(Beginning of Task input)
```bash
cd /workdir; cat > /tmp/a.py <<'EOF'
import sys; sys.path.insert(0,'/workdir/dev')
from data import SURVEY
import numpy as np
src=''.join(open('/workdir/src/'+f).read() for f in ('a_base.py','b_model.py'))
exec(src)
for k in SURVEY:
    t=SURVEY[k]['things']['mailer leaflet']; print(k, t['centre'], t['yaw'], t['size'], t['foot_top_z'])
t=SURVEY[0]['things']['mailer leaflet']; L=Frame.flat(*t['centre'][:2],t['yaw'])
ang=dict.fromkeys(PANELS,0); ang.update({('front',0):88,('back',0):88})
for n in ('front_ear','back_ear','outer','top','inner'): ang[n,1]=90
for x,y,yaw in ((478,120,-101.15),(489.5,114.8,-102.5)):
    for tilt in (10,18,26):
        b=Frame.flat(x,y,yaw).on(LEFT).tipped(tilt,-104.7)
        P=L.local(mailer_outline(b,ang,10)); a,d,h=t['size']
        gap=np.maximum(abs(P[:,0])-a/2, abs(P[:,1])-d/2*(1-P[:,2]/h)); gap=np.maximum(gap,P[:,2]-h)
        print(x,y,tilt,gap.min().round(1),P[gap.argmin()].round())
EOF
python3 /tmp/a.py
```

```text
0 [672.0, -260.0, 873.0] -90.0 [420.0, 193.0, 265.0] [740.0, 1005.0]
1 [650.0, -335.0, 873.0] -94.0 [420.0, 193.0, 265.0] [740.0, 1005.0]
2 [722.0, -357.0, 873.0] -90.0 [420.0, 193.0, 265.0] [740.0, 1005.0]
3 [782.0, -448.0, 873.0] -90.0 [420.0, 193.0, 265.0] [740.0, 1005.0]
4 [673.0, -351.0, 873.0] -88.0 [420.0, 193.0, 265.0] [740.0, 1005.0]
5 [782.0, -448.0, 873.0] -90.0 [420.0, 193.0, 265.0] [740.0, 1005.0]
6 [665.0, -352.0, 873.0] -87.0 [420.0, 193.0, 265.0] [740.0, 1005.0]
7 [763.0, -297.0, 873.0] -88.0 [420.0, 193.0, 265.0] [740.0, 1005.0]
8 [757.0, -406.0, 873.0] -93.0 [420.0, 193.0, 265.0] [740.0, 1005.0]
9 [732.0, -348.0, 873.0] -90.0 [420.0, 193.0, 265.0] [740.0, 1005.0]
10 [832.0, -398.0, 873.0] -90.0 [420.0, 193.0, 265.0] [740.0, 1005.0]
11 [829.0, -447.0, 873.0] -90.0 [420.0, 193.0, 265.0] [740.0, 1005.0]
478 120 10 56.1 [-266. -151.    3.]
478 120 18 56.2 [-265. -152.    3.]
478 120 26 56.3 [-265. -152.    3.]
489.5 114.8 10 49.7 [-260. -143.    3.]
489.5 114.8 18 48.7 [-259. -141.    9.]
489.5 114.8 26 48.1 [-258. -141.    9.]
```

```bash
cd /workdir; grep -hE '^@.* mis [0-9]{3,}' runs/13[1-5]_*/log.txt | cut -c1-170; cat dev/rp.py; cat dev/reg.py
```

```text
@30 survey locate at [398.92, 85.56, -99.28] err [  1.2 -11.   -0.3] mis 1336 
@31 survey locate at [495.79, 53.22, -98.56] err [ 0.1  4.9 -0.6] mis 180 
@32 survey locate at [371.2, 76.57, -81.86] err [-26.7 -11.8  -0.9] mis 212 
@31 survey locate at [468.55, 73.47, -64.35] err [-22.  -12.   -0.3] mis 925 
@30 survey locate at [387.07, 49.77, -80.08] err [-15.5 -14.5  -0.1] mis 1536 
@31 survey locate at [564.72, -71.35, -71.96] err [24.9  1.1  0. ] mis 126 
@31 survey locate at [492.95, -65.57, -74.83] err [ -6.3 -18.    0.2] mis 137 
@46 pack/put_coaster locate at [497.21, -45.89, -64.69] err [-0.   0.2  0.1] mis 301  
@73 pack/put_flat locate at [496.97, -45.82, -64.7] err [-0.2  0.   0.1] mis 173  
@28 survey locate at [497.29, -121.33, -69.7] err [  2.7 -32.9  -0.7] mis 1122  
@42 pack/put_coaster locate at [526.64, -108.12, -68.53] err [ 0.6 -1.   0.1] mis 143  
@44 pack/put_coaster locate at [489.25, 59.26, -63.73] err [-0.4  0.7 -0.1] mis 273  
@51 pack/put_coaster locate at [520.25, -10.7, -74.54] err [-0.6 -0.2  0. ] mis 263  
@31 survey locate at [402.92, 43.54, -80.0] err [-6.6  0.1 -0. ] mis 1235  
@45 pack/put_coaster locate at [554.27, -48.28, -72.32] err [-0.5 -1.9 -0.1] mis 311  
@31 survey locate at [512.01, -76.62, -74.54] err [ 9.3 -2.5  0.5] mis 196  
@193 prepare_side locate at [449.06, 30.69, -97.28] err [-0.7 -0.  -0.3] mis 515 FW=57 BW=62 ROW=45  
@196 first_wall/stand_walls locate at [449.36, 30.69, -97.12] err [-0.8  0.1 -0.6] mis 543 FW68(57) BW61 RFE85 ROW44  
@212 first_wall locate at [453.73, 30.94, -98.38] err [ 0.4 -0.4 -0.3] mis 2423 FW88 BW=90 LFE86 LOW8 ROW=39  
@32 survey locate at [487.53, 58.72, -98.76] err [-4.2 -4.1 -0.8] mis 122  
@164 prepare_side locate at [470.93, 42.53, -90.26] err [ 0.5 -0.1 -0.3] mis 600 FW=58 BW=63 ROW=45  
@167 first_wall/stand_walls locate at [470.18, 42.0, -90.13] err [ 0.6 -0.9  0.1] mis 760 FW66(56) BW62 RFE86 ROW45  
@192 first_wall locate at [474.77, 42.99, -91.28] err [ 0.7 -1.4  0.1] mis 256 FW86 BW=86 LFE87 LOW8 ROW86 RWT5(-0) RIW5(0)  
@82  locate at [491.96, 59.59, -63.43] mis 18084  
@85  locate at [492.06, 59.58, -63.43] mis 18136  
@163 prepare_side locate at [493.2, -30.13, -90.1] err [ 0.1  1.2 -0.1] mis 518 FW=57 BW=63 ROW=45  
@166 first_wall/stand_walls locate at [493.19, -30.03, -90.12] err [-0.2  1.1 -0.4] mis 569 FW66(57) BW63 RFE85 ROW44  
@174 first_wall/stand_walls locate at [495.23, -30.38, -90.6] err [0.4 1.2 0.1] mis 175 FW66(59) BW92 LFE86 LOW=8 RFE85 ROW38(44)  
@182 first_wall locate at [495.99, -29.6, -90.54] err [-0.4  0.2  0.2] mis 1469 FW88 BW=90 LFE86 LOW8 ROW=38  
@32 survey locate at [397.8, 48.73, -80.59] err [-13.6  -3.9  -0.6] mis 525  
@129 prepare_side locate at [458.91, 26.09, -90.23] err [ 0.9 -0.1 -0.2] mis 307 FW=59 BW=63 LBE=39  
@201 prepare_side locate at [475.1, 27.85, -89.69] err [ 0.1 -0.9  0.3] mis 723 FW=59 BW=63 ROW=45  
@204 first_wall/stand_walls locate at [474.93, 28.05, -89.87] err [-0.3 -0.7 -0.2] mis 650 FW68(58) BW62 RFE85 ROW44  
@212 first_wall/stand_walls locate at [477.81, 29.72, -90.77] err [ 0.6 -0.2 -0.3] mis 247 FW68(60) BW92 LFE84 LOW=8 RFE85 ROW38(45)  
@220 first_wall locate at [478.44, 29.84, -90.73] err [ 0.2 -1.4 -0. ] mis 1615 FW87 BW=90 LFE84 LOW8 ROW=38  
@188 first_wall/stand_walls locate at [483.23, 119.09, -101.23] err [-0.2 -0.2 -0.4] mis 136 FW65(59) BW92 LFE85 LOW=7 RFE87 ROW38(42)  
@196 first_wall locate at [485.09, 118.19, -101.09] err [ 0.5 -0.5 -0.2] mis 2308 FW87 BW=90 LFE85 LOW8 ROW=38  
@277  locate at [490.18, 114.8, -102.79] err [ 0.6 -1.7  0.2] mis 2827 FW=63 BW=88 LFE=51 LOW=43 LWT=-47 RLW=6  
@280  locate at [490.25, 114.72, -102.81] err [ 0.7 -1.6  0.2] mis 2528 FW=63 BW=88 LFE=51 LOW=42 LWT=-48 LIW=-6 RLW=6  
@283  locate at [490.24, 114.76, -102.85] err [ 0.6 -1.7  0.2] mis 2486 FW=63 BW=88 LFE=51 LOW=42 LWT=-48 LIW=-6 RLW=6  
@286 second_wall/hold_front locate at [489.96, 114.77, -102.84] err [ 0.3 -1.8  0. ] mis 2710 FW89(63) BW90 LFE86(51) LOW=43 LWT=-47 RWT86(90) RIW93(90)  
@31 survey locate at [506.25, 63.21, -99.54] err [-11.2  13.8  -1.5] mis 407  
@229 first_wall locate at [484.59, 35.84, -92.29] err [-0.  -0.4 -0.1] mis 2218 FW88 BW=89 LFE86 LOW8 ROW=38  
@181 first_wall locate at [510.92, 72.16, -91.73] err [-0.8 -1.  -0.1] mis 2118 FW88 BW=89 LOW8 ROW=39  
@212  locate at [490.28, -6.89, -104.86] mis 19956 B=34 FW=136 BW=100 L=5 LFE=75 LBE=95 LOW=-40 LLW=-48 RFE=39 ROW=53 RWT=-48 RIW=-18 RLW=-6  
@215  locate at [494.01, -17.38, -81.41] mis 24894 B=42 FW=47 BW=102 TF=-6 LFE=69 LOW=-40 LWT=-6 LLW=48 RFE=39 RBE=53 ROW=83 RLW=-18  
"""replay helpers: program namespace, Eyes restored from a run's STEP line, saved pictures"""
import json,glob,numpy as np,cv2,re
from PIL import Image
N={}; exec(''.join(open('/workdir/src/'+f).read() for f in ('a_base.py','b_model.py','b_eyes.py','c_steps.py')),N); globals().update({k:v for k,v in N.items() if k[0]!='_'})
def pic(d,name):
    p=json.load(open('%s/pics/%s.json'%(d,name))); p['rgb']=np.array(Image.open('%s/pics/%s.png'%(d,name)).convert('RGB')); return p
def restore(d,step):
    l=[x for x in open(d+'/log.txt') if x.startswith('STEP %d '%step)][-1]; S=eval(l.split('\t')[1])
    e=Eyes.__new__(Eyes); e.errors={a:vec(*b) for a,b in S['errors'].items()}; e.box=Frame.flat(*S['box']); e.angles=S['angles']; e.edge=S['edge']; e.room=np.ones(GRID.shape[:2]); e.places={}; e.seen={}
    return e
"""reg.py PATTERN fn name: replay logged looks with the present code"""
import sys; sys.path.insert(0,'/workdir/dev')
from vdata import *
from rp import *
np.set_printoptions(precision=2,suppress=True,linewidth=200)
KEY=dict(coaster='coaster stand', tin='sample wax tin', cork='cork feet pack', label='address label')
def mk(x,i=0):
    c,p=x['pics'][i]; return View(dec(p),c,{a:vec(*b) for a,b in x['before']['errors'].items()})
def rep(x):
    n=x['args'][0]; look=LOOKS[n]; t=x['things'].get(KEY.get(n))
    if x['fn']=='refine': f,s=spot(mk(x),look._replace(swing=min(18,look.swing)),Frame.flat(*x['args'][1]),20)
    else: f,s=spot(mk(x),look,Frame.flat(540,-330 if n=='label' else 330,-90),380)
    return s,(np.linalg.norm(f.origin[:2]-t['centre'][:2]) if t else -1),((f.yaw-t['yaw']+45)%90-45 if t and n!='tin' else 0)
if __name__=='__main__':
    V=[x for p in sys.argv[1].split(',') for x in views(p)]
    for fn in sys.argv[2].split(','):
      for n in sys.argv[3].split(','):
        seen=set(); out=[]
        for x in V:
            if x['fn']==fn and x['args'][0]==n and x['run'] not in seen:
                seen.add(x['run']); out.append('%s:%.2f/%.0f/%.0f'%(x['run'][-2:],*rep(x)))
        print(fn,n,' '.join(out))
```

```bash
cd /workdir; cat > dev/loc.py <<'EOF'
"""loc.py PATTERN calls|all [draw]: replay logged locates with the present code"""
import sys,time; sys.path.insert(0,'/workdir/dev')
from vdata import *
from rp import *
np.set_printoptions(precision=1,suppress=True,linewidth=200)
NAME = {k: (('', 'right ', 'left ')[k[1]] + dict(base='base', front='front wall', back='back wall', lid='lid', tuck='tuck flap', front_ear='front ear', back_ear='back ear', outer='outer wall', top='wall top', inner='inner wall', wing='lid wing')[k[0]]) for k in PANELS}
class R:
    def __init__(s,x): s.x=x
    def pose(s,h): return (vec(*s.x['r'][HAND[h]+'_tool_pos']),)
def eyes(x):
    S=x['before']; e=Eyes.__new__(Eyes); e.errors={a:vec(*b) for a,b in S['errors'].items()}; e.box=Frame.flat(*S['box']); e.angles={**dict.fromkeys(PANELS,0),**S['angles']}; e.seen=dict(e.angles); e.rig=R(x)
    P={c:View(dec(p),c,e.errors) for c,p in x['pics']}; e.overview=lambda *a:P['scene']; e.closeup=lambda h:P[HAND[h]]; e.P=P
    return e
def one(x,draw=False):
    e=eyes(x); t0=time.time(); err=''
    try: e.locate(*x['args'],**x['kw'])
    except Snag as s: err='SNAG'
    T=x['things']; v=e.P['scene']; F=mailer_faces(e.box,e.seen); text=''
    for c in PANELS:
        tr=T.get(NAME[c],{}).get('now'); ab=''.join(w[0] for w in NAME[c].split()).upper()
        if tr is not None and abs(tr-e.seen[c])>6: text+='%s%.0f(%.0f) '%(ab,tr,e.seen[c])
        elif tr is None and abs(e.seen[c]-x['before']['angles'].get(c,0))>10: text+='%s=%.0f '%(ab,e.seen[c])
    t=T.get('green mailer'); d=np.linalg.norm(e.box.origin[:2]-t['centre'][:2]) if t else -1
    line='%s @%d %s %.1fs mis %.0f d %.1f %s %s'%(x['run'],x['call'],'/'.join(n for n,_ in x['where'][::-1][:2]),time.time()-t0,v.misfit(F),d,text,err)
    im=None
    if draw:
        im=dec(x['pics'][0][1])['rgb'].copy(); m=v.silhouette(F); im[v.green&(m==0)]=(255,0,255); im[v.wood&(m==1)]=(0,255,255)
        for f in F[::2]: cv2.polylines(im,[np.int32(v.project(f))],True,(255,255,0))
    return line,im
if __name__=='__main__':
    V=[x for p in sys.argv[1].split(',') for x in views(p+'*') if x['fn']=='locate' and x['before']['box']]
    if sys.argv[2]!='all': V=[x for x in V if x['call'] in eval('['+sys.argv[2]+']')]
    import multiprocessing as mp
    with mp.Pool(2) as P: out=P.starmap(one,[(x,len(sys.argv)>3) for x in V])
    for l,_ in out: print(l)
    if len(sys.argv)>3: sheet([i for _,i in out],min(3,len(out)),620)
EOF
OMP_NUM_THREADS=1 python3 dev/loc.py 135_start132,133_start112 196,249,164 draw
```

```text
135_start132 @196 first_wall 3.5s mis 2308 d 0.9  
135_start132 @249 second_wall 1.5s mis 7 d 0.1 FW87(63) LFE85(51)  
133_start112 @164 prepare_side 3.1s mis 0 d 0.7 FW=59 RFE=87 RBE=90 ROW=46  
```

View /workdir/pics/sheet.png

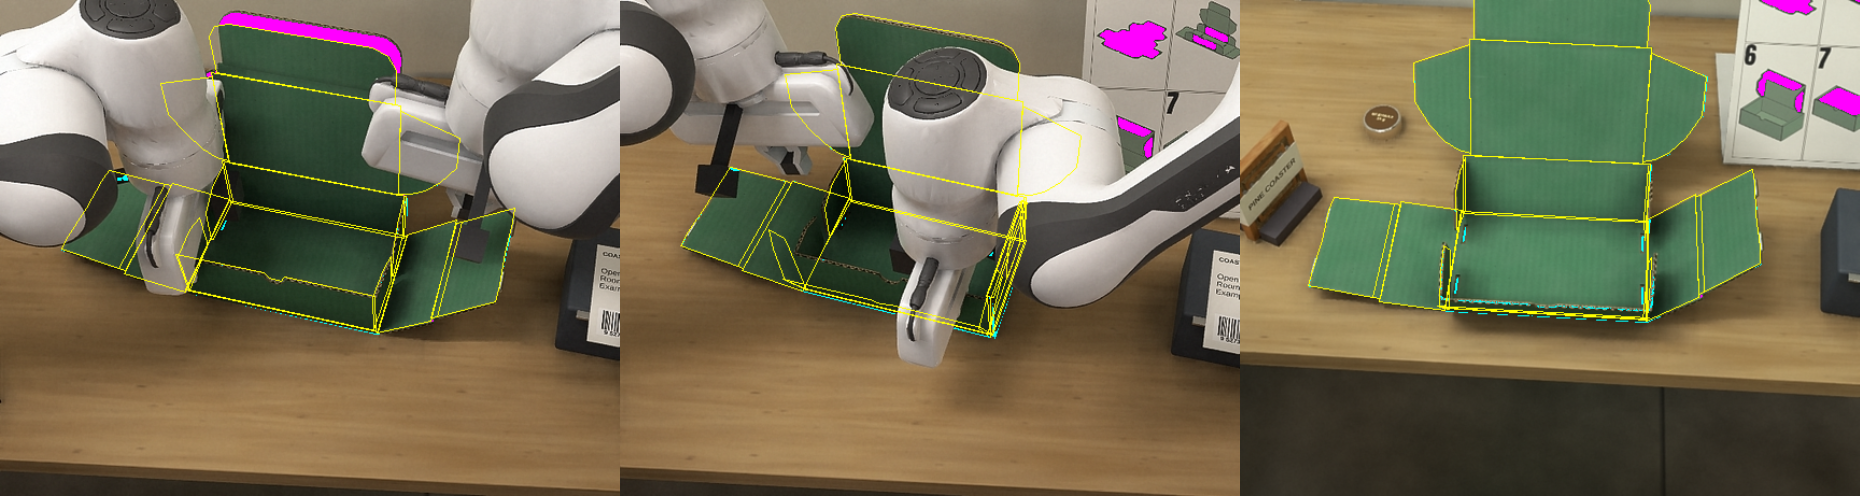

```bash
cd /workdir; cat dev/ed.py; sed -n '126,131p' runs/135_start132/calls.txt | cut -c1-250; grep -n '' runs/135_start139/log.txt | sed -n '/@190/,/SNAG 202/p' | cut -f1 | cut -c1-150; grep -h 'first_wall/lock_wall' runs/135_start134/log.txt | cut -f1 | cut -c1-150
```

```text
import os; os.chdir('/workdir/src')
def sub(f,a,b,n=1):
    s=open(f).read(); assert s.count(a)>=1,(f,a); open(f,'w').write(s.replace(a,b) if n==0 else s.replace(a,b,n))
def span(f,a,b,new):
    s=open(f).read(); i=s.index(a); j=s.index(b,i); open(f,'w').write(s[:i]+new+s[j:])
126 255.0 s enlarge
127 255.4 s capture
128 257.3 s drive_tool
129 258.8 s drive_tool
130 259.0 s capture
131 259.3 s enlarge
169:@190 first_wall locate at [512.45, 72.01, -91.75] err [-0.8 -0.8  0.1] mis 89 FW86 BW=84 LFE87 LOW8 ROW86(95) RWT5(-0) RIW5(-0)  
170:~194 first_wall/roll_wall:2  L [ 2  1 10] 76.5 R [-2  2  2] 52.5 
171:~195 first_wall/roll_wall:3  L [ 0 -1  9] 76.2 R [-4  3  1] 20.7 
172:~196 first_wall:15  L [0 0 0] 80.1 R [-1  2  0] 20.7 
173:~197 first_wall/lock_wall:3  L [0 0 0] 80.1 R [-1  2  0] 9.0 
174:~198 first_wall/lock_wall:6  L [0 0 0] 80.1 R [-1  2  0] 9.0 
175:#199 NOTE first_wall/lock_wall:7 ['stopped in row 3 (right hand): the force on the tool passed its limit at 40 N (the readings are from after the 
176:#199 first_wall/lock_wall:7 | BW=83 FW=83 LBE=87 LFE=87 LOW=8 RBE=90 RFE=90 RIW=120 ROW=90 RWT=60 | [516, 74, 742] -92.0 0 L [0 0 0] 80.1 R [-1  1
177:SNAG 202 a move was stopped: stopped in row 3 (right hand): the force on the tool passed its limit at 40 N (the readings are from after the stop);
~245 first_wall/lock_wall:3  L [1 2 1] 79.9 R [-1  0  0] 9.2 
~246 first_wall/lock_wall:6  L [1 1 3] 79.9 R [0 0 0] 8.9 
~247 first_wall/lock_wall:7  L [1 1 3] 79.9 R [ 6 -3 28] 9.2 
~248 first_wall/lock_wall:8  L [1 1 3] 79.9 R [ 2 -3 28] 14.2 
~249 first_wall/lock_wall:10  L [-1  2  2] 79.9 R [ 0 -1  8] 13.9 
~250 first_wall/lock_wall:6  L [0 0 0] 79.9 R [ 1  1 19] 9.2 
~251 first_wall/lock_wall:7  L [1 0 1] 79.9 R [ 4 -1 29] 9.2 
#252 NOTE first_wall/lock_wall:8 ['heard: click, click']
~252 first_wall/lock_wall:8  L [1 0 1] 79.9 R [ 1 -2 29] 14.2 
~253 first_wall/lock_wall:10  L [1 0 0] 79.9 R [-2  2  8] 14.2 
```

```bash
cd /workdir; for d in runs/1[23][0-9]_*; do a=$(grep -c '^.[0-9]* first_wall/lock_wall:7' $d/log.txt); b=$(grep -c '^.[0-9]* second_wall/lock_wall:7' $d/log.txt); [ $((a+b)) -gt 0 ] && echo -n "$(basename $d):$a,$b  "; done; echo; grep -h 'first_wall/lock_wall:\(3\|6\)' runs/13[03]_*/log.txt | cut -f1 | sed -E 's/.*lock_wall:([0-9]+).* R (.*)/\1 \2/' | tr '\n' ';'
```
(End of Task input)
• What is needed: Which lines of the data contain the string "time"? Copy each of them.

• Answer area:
import sys,time; sys.path.insert(0,'/workdir/dev')
    e=eyes(x); t0=time.time(); err=''
    line='%s @%d %s %.1fs mis %.0f d %.1f %s %s'%(x['run'],x['call'],'/'.join(n for n,_ in x['where'][::-1][:2]),time.time()-t0,v.misfit(F),d,text,err)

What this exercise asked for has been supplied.